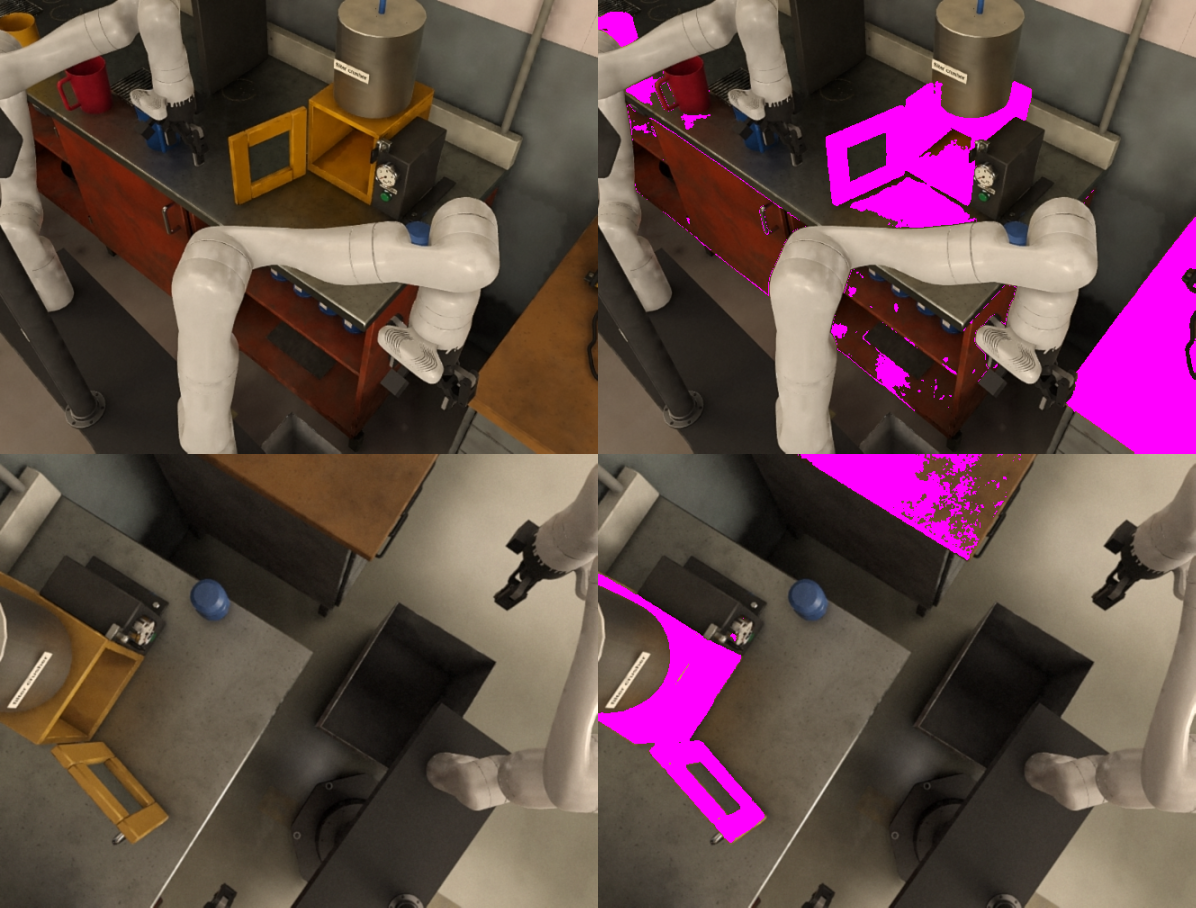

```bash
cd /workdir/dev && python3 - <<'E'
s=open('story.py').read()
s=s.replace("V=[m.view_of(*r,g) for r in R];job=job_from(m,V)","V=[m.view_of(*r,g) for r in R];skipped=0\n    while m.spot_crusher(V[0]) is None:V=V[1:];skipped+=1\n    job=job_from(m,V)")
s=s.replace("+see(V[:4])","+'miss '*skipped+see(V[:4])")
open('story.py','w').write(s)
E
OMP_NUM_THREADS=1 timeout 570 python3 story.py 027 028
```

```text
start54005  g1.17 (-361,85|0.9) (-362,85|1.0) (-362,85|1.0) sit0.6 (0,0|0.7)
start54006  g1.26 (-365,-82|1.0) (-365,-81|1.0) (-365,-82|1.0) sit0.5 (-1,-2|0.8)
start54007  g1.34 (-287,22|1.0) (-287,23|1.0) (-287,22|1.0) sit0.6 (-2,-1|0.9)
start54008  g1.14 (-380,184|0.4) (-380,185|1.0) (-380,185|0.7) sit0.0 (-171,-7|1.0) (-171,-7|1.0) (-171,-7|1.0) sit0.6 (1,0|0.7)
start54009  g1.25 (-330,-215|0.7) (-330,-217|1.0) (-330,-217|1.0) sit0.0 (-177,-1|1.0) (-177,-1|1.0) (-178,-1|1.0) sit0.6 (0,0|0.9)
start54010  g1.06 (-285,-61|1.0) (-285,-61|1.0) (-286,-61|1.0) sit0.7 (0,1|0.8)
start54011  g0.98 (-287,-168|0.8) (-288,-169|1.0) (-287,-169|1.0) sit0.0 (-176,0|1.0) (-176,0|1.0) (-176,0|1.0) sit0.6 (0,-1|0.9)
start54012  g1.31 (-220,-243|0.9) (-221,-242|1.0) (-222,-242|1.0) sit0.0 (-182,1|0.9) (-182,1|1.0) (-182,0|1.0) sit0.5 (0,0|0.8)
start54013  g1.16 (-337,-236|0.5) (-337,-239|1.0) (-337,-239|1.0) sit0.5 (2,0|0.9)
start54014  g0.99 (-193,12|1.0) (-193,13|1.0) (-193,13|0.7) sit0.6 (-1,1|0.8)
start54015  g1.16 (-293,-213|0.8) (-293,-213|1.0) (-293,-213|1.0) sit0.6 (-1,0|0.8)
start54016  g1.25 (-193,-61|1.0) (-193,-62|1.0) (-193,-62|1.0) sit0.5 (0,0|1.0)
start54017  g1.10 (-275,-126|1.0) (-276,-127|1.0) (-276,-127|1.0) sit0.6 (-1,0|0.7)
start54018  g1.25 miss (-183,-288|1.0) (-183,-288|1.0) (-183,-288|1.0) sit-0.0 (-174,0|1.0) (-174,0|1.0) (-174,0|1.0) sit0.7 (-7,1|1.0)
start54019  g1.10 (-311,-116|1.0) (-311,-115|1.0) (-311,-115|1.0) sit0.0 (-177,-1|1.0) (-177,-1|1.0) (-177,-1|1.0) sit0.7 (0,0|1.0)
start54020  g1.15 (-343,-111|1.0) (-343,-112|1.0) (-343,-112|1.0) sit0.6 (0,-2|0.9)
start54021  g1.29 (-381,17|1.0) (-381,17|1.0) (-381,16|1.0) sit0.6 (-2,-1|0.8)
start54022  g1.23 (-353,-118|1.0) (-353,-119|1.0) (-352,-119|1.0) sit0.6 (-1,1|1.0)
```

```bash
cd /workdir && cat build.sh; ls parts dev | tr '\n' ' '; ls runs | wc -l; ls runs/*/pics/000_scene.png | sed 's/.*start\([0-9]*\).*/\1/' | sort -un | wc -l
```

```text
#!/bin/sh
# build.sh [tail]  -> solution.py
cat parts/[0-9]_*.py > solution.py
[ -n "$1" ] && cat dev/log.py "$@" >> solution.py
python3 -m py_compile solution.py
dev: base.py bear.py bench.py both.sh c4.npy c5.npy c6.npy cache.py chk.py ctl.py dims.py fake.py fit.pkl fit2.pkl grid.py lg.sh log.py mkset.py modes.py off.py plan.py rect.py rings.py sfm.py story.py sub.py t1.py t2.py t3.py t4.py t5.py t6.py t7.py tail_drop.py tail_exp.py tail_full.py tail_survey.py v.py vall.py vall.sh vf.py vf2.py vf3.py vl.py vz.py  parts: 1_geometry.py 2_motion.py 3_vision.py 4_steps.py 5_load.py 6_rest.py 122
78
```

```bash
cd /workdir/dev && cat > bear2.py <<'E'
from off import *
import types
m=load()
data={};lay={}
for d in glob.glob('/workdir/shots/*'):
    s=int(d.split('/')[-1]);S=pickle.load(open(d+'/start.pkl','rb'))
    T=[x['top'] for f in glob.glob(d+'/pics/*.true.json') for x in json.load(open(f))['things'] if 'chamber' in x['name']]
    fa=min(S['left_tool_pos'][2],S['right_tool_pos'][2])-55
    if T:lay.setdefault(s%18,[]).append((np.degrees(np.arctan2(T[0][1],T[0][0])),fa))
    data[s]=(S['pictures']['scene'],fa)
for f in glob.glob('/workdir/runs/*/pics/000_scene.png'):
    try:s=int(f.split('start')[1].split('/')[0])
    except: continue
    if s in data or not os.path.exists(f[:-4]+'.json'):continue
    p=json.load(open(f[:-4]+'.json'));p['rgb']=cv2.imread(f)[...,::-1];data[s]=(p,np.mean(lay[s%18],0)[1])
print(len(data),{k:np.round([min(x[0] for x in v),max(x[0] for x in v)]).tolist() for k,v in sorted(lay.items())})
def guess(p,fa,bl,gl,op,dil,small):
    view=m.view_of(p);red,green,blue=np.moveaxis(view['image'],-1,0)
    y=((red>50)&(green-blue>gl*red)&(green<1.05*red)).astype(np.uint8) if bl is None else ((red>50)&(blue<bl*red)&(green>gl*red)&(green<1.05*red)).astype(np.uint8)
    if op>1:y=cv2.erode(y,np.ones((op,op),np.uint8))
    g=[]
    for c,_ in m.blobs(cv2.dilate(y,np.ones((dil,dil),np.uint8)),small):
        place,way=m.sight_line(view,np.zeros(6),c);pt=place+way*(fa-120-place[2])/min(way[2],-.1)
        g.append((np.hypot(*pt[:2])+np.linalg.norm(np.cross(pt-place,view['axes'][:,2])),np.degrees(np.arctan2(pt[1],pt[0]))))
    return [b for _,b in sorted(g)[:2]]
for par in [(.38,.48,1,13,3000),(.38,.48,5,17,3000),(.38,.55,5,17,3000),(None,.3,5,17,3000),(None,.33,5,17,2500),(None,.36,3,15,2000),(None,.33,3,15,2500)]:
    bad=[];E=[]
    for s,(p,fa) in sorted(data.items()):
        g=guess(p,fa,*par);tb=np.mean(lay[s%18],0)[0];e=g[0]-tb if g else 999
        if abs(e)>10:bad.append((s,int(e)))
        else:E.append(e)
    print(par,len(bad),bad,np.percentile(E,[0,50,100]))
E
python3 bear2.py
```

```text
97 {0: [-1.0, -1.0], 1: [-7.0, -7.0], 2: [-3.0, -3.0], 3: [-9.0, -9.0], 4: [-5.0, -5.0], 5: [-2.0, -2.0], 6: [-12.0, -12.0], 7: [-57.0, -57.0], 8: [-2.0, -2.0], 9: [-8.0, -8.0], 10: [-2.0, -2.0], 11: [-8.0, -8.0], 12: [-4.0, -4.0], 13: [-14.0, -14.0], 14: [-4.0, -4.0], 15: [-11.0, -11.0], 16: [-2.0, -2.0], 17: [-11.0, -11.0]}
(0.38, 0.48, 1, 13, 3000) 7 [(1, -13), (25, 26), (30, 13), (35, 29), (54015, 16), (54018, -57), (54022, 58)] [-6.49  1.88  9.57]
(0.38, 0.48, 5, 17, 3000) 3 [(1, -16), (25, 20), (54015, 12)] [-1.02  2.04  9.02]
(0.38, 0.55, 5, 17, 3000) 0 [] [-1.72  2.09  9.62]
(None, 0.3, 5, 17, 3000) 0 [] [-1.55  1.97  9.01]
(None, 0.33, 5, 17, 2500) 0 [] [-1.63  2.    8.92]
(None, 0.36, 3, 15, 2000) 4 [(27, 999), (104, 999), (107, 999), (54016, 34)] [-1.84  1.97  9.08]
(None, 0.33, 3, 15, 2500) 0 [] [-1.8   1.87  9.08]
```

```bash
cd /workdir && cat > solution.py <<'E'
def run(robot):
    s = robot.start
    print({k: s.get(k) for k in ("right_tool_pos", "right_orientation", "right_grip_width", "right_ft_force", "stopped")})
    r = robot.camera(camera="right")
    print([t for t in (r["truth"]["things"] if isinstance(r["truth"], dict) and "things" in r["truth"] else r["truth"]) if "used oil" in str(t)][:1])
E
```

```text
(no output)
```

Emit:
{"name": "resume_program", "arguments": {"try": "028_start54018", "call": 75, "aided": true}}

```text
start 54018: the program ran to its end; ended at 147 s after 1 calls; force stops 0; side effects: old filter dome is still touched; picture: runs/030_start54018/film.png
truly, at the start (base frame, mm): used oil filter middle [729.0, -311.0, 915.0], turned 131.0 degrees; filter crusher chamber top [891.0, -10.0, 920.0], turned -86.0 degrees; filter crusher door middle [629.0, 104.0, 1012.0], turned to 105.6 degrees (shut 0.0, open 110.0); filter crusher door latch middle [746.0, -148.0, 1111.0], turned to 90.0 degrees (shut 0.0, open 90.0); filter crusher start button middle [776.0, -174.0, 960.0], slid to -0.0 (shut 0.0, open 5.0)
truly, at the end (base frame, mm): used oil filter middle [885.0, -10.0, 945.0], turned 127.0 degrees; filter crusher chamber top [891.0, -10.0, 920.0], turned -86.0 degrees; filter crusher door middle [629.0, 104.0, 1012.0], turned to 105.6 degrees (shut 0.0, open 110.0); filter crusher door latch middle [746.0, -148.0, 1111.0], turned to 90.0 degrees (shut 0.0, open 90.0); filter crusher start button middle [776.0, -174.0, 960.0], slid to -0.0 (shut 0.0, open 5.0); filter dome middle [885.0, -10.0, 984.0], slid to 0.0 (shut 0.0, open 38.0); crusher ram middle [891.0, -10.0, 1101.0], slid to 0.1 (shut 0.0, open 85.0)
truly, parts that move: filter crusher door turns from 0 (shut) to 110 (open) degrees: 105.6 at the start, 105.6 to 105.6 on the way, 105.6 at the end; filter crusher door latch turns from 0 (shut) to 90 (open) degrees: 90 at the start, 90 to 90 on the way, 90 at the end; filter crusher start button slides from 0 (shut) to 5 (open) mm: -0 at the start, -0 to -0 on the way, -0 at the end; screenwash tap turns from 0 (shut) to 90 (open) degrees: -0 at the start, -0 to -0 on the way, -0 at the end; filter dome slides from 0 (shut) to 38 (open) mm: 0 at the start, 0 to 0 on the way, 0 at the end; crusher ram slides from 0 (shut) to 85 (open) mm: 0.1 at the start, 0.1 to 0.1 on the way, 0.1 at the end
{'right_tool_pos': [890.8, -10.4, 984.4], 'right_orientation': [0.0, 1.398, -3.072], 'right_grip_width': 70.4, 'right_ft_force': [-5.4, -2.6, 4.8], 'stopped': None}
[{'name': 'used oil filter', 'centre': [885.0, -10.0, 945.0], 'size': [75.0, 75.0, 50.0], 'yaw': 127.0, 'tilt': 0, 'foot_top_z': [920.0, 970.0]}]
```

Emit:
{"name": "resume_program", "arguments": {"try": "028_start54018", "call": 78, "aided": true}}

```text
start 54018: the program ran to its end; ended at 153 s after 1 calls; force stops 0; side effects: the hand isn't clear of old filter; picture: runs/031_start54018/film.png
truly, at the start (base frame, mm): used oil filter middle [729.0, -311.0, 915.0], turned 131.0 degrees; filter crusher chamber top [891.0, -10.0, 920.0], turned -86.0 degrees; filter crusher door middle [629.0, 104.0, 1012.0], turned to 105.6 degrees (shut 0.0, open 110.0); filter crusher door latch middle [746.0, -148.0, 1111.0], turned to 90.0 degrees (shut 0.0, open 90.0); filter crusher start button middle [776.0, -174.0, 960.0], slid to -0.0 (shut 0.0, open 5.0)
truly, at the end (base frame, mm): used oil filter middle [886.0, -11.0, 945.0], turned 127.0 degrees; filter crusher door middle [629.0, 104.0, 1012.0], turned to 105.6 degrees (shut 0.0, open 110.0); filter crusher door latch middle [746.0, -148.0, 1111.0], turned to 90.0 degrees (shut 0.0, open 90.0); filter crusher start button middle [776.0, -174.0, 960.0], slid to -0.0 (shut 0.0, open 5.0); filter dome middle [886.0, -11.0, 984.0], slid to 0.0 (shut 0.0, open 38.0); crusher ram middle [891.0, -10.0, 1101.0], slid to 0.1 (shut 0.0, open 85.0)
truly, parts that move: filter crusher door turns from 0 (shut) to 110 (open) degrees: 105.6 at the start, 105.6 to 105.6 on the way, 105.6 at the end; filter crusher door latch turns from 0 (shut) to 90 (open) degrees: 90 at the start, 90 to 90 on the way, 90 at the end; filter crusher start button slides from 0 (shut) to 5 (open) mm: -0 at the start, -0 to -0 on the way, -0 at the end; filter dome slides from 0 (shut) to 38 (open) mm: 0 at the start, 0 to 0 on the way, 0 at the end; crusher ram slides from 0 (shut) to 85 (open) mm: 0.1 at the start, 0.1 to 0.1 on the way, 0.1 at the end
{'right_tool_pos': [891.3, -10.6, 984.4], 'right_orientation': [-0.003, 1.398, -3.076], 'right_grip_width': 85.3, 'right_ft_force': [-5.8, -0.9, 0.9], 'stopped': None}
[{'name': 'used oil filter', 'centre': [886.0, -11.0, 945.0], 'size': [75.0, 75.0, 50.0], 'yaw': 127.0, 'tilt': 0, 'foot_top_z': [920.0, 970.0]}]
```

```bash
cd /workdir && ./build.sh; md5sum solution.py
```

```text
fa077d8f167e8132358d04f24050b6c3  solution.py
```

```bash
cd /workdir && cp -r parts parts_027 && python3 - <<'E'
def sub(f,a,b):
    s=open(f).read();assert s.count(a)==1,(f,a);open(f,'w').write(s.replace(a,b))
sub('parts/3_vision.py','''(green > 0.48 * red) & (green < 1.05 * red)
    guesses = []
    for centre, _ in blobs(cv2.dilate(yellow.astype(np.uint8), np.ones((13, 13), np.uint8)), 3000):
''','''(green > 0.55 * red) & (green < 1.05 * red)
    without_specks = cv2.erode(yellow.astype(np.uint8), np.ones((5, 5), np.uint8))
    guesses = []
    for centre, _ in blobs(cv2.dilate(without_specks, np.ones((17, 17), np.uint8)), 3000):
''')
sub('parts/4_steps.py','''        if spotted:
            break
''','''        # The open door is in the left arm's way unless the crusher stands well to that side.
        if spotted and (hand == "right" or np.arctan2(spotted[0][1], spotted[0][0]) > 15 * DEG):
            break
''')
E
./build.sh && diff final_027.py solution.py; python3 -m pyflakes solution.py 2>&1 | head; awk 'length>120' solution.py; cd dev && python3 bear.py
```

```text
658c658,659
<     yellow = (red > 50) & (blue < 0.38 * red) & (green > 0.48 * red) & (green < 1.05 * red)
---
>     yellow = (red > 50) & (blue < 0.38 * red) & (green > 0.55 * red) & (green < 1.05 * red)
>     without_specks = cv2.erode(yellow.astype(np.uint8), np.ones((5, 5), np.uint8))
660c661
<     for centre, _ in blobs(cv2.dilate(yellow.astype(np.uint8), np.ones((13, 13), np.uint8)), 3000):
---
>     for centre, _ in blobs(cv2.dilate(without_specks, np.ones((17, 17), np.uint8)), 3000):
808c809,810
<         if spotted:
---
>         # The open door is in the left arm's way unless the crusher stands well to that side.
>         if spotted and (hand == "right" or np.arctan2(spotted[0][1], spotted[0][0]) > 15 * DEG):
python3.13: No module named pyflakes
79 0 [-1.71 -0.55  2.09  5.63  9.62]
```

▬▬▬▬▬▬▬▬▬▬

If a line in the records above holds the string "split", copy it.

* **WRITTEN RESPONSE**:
    s=int(d.split('/')[-1]);S=pickle.load(open(d+'/start.pkl','rb'))
    try:s=int(f.split('start')[1].split('/')[0])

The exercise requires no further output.